[Info-vax] Text processing examples with Fortran requested
Kier, Mike
mkier at affiniongroup.com
Mon Nov 16 12:50:14 EST 2009
Michael Kraemer M.Kraemer at gsi.de wrote:
>Richard B. Gilbert schrieb:
>
>> It doesn't dynamically allocate anything at all. At least it didn't the
>> last time I used Fortran.
>
>I know, but in text processing it may bite you first.
>
>> Dynamic memory allocation is a "C" thing.
>
>It's not a C only thing.
>
>> IMHO it's a useless hangover on a virtual memory system.
>
>Huh? You need memory allocation just everywhere.
>Just think of avoiding buffer overflows by always
>providing buffers of the right length.
>
>> On machines
>> with small address spaces it can be a life saver. These days PCs
>> support 4GB of RAM and 12 bit or 16 bit machines are mostly antiques.
>
>This only shifts the problem from 640kB to 4GB,
>one never has enough RAM.
>
>> "Pocket" computers may still need to worry about it.
Sigh. Fortran-90 and Fortran-95 compilers have been around for well over a decade.
Fortran does allocate dynamic memory. It also has pointers. Two types, in fact, on DEC Fortran. It picked up modules and operator overloading and variable scoping along the way, too.
It can even allocate up into 64-bit space (without the programmer having to call LIB$ or SYS$ routines, but they are available, too).

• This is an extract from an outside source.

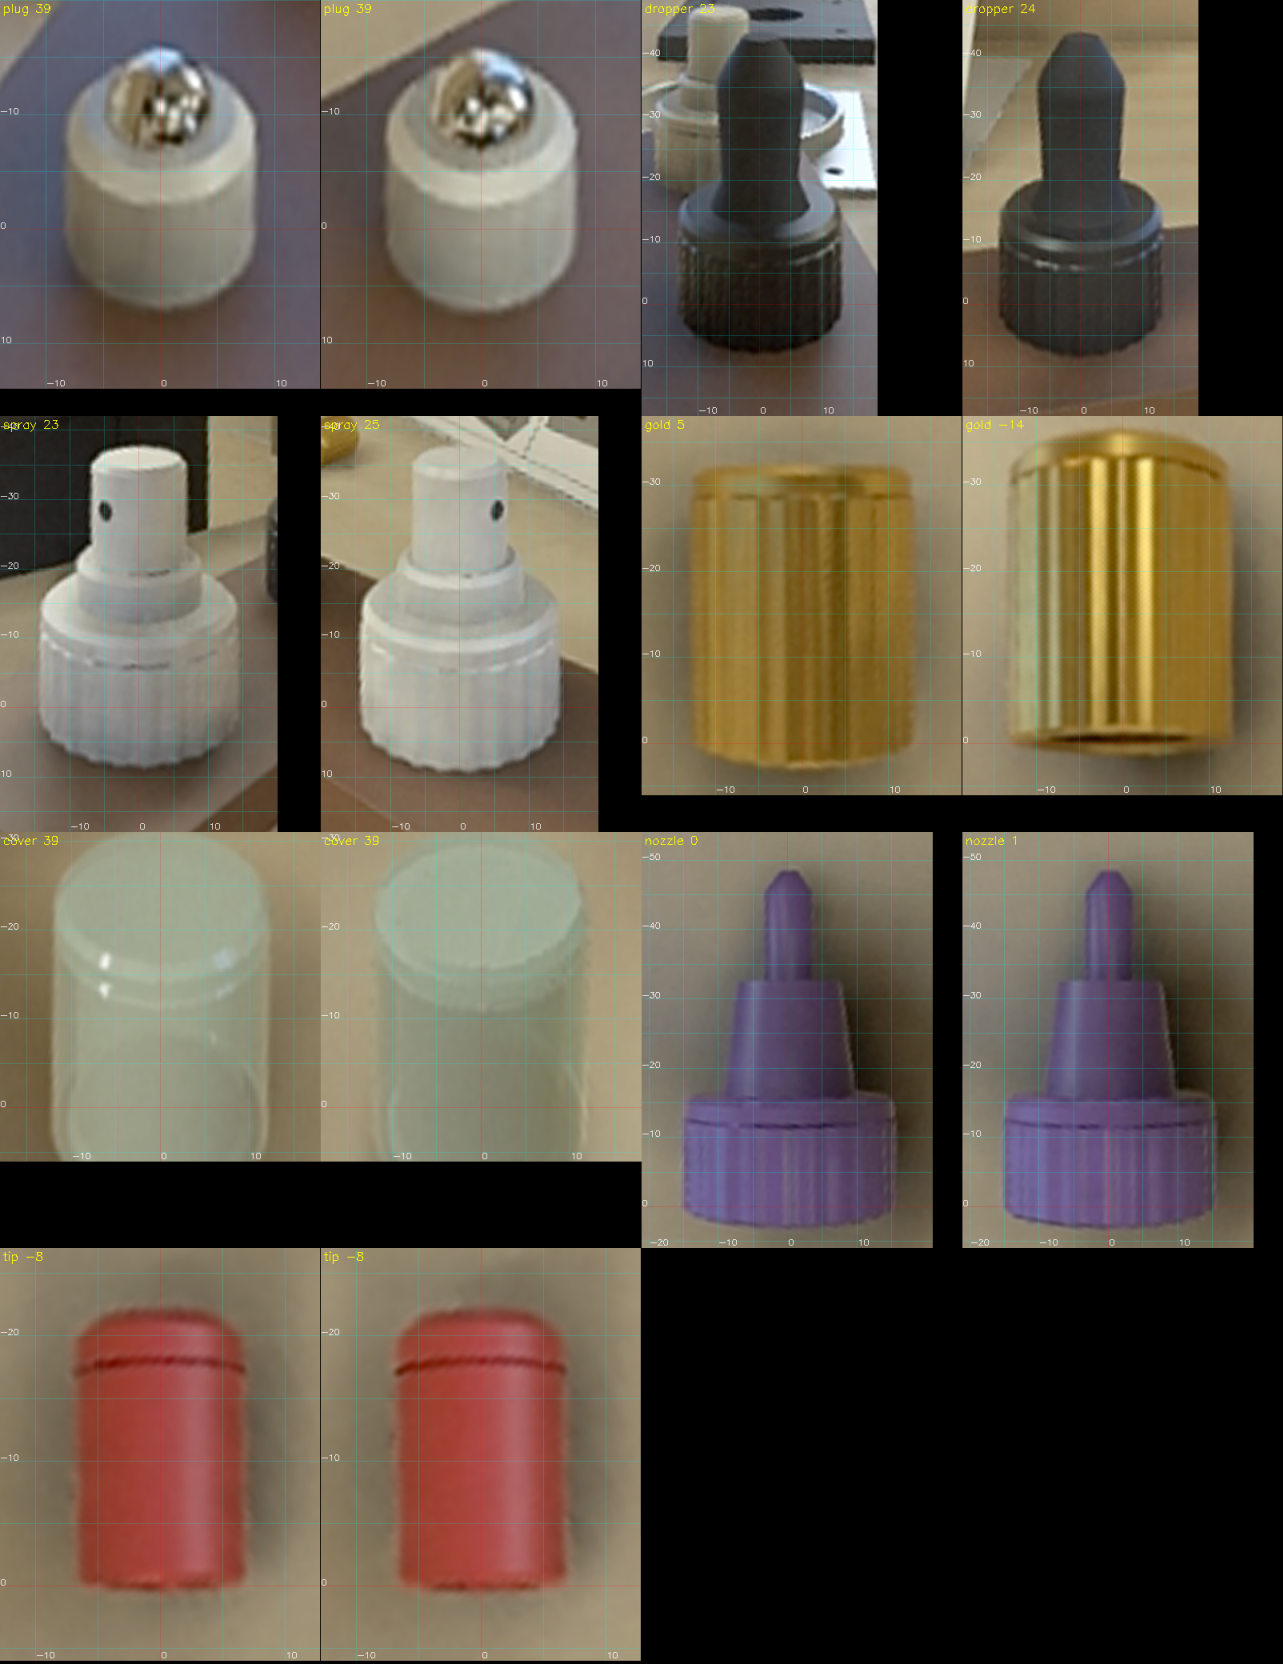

And I've even had occasion to use VMS dynamic strings by constructing my own descriptors - just making sure to move the end result into a normal static string before invoking any Fortran I/O or intrinsic functions - but it sure makes using the STR$ routines a lot easier.
We have literally over a thousand Fortran programs running business processing from ETL through database query and update and reporting, both massive batch scenarios run by DECscheduler, and interactive jobs using TDMS or DECForms.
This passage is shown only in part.